An Arduous Experience; a Trial of Endurance

It was fine and sunny when Anne, Tatane and I set off from St Vaast to drive across the Cotentin to set up a coastal walk.  We dropped Tatane’s car at Anse des Moulinets which is due south of Jobourg.  Anne then drove north to drop Tatane and me at Goury (a port famous for the number of sea rescues carried out here) on Cap de La Hague.


Our walking route would then take us due south to Nez de Jobourg before we would turn east to walk what I deduced to be the final third of our course.

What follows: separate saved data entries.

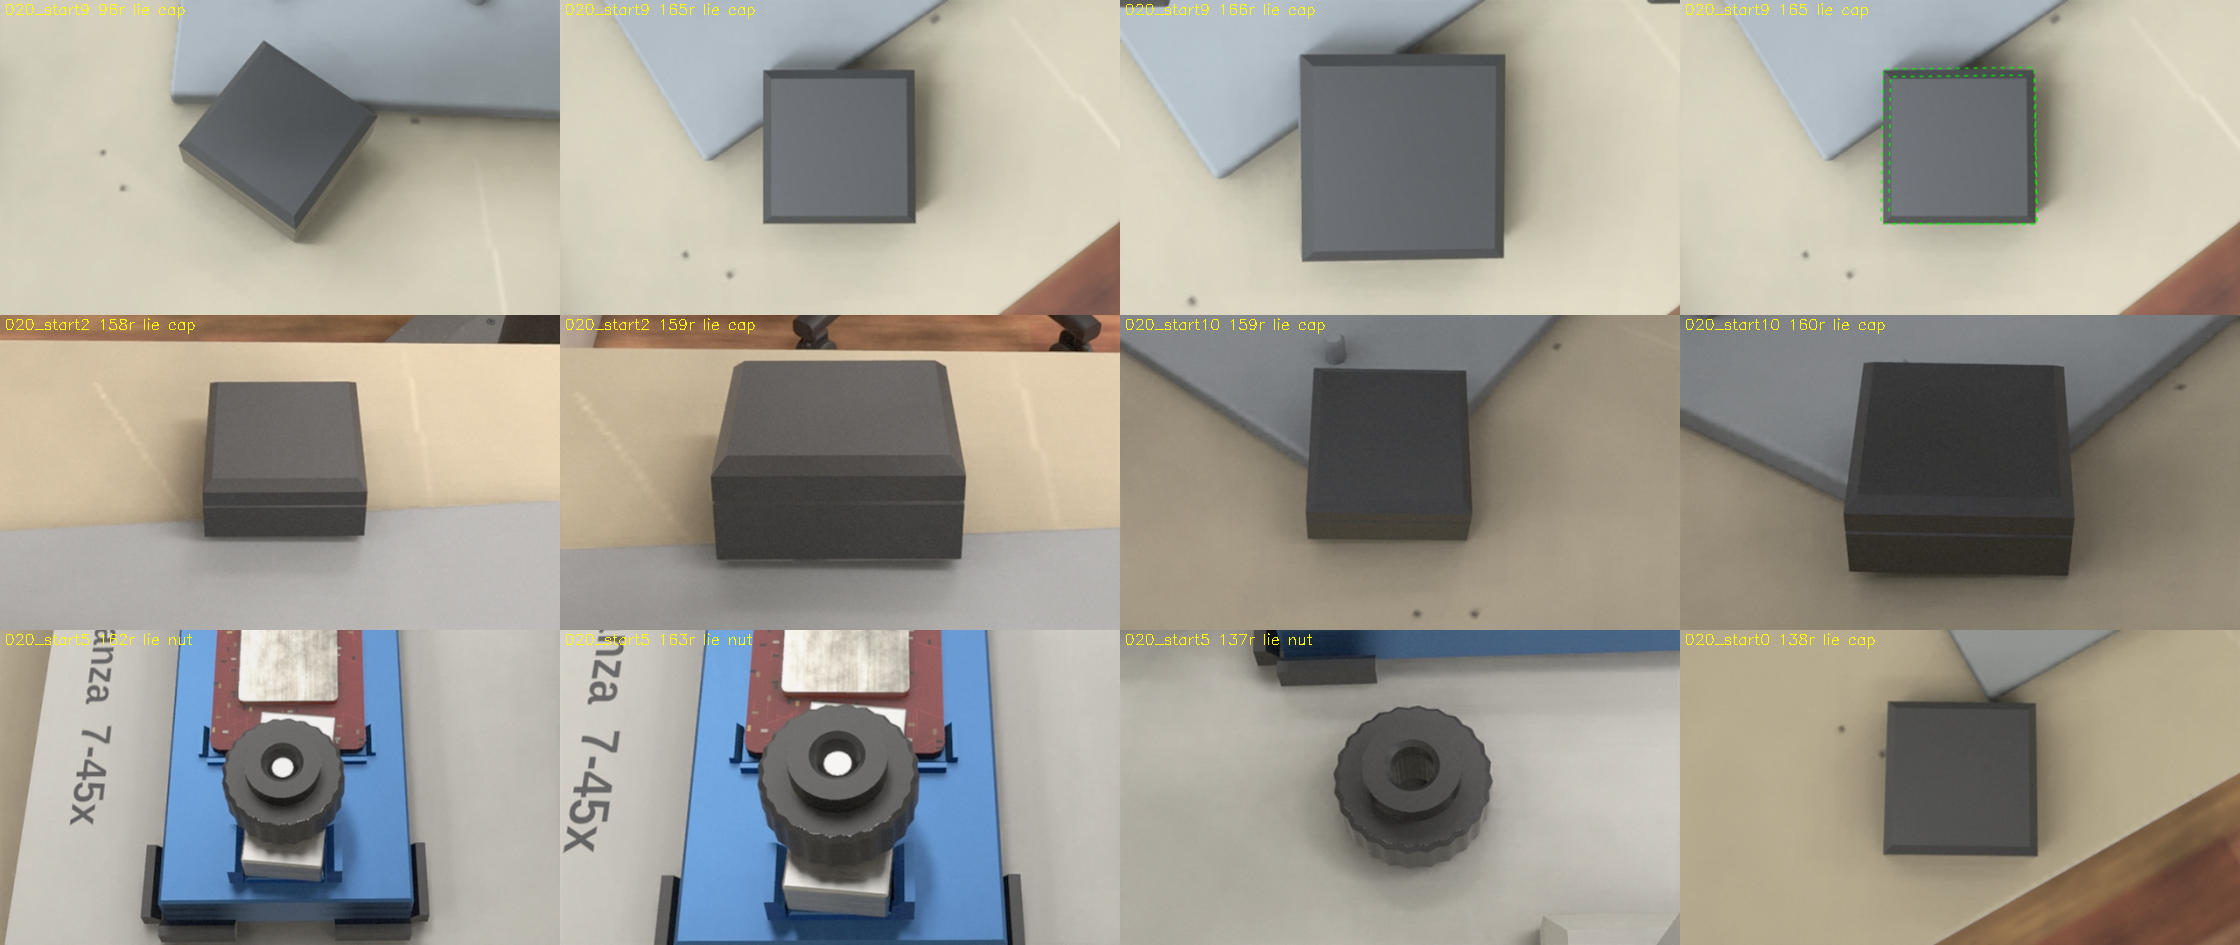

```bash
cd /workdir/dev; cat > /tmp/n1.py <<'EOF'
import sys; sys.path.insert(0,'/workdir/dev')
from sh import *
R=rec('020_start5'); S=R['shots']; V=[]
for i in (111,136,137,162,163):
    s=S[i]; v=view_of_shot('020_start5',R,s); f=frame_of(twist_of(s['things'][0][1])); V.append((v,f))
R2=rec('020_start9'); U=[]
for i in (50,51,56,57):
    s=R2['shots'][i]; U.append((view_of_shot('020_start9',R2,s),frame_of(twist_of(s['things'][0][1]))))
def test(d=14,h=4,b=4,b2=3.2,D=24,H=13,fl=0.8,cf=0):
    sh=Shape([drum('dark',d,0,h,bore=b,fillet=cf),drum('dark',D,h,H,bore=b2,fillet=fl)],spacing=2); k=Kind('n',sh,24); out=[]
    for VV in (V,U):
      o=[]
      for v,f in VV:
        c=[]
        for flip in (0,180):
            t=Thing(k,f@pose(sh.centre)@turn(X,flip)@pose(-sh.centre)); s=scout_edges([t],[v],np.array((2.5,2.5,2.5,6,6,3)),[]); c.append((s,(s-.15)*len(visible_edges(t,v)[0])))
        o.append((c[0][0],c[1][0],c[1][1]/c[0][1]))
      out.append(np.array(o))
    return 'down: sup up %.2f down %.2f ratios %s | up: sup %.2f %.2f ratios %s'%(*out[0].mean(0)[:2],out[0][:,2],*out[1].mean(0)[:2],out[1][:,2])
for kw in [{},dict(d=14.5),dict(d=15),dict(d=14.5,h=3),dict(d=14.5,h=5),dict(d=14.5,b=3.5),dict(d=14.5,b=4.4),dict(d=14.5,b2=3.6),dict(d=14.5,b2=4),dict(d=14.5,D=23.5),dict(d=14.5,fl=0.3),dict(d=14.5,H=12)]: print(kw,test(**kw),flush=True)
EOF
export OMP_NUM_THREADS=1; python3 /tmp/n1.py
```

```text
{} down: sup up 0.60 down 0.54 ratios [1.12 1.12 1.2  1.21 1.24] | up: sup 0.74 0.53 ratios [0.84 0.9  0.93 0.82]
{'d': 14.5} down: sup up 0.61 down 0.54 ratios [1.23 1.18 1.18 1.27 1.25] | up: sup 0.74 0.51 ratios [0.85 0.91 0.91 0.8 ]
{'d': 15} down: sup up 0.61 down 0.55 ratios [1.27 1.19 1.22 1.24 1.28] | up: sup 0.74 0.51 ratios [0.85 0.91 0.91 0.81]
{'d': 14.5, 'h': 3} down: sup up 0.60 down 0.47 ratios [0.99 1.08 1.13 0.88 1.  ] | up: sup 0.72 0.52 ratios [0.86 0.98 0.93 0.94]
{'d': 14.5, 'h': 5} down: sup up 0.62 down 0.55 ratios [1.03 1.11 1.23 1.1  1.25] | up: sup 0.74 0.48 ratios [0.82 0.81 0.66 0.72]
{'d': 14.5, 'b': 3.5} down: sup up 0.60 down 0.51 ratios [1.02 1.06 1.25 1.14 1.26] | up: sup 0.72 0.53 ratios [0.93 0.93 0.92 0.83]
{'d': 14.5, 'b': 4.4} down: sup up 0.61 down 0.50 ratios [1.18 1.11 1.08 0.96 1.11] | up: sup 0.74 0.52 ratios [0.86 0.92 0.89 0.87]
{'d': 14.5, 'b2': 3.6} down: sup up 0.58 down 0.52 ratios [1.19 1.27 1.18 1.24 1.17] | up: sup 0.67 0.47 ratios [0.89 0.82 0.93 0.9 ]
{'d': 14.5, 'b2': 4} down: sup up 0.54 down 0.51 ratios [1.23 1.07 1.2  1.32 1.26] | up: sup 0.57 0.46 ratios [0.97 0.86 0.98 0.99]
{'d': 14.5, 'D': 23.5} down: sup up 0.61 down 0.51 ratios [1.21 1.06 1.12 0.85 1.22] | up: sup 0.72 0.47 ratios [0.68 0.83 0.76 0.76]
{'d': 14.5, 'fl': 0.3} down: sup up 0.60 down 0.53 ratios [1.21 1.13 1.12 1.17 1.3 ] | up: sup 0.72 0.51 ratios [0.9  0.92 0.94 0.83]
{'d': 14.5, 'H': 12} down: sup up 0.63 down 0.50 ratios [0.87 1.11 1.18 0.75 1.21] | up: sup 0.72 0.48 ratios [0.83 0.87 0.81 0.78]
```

Blog-FlowersAndGoury Blog-LookingToGoury

As we set off the sun was shining and the temperature was rising.  We made our way along lanes to La Roche after which we left habitation and started to climb along the cliff path.  The close map contours which run along the coast foretell the nature of the walk ahead.  With the heat rising I am now overheated and will remain so until the journey’s end which will be four and a half hours ahead.  The path rises and falls often and its surface is potentially unsteadying.  Thank goodness I have my walking pole.  Out in the sun I feel the heat on my face and luckily Tatane suggests that I wrap my scarf over my head and round my neck, to be held in place by my cap.  There is some relief when we get to Baie d’Ecalgrain but shortly after we reach a point where the path climbs unrelentingly to Nez de Voidries where there is a restaurant on the cliff top.  That long haul is a slog and I have to take frequent breaks.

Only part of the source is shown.